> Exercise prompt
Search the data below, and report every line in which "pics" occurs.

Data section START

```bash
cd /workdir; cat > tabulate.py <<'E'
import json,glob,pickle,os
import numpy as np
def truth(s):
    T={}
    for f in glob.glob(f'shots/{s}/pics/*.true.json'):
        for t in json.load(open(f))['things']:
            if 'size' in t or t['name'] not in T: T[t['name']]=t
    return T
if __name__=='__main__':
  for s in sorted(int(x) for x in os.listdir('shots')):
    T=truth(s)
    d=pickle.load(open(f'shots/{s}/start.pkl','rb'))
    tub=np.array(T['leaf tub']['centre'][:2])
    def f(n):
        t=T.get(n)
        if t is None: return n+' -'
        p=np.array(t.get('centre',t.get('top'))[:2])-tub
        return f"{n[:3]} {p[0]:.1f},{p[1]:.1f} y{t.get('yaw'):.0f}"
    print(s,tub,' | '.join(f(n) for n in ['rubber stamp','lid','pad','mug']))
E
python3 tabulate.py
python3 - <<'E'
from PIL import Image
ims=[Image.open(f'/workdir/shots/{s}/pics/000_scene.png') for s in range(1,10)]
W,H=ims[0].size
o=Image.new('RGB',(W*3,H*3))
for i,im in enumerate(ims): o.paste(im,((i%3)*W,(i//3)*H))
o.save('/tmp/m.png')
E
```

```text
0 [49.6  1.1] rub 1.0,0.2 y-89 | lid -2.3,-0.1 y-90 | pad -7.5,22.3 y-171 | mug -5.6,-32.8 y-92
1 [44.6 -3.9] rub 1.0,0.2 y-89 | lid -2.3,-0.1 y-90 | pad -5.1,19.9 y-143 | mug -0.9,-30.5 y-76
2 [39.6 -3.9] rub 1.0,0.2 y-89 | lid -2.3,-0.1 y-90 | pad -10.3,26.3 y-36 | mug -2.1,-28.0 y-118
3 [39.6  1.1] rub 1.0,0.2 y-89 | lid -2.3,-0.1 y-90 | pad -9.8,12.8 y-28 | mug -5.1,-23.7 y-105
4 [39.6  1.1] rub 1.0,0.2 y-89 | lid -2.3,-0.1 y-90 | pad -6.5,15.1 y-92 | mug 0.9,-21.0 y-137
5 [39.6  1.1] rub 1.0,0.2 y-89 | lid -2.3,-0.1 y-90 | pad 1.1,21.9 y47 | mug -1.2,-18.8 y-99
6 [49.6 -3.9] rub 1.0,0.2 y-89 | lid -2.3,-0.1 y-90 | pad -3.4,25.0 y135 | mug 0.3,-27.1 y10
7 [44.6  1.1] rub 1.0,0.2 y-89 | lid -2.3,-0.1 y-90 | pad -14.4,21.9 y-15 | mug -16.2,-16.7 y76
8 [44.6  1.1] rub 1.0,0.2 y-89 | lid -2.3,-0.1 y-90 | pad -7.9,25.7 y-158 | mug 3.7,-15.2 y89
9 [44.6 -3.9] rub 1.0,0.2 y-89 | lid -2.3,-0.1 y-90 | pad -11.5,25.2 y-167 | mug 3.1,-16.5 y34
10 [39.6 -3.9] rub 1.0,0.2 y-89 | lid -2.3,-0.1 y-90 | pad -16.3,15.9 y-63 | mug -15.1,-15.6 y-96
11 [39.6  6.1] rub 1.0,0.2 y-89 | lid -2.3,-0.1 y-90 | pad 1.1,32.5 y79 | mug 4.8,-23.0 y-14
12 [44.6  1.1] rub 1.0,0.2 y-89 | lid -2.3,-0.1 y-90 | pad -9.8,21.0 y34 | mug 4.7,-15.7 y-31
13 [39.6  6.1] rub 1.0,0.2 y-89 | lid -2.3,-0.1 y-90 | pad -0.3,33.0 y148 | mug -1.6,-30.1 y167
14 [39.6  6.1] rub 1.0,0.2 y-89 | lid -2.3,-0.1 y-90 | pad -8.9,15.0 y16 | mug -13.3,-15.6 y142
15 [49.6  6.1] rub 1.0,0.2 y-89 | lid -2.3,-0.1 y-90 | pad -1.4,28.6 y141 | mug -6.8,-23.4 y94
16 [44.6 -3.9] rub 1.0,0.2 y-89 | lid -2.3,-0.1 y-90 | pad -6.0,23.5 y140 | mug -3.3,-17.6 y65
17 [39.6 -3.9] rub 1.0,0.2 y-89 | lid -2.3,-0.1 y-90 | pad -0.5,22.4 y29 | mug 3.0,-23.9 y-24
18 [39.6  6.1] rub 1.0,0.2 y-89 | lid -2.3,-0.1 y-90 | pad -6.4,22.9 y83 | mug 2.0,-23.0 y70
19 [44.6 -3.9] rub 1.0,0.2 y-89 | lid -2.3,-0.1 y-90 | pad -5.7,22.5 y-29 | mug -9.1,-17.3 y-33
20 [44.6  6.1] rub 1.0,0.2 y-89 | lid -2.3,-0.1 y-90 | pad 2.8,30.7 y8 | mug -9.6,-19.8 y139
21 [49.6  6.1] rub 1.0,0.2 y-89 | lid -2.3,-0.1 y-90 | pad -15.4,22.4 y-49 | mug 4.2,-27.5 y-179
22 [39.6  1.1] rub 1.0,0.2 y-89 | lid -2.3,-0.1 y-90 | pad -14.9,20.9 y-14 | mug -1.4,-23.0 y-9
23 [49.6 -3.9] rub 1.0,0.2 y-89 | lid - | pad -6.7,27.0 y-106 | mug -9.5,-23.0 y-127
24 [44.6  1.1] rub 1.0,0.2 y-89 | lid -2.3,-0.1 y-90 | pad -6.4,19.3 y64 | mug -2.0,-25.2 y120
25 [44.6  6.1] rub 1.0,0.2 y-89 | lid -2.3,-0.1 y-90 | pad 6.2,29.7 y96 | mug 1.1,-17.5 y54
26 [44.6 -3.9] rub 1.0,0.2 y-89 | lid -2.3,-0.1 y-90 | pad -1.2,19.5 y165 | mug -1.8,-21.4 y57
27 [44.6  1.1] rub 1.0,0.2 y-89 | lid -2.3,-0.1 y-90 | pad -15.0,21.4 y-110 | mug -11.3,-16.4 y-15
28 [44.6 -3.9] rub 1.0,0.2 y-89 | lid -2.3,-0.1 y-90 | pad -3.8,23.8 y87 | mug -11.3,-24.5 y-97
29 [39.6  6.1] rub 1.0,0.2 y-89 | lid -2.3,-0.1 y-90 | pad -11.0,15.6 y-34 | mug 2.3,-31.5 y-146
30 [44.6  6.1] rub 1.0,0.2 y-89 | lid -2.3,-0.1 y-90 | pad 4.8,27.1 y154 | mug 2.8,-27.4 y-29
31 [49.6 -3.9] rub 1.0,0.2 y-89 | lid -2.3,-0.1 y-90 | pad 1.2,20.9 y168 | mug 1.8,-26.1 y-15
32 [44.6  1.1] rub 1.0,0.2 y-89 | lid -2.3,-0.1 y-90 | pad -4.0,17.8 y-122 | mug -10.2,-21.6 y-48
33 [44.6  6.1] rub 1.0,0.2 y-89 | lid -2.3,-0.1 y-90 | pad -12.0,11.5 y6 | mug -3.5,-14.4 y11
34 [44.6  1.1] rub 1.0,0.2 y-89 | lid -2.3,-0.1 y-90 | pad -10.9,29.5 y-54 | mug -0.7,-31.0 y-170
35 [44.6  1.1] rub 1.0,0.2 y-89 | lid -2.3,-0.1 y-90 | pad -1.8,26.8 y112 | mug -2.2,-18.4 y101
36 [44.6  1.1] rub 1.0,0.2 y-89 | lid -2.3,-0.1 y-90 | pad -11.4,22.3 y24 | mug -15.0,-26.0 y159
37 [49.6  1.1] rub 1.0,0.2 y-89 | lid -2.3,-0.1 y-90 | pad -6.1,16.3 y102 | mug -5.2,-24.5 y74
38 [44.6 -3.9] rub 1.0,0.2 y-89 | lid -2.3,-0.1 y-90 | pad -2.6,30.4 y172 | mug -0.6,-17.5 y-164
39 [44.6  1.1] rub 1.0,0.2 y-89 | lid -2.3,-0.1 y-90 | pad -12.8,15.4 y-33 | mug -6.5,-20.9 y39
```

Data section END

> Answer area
    for f in glob.glob(f'shots/{s}/pics/*.true.json'):
ims=[Image.open(f'/workdir/shots/{s}/pics/000_scene.png') for s in range(1,10)]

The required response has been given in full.